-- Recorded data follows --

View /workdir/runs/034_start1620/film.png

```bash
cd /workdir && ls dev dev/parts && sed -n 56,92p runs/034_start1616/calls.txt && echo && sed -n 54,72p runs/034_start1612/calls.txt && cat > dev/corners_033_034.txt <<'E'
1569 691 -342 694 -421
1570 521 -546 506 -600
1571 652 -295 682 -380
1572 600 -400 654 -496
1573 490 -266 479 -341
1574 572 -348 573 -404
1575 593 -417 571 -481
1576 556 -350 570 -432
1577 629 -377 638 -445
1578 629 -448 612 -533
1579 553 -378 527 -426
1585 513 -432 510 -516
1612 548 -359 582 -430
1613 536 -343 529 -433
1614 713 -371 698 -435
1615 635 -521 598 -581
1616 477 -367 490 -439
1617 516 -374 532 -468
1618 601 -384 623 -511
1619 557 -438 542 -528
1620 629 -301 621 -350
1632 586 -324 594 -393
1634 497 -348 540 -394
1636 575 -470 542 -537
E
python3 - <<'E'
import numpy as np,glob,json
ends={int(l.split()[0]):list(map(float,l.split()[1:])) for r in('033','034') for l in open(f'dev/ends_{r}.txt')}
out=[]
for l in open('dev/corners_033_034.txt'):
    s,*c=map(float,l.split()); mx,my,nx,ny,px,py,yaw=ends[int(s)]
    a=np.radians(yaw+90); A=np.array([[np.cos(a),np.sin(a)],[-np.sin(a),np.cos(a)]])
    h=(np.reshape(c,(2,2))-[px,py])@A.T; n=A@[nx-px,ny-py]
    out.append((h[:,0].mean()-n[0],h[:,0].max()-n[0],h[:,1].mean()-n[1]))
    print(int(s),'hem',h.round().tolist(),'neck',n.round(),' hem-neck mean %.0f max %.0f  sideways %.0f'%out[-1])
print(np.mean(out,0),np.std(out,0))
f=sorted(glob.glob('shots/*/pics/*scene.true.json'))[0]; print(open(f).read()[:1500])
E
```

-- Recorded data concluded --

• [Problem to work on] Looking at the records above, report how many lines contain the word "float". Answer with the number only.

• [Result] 2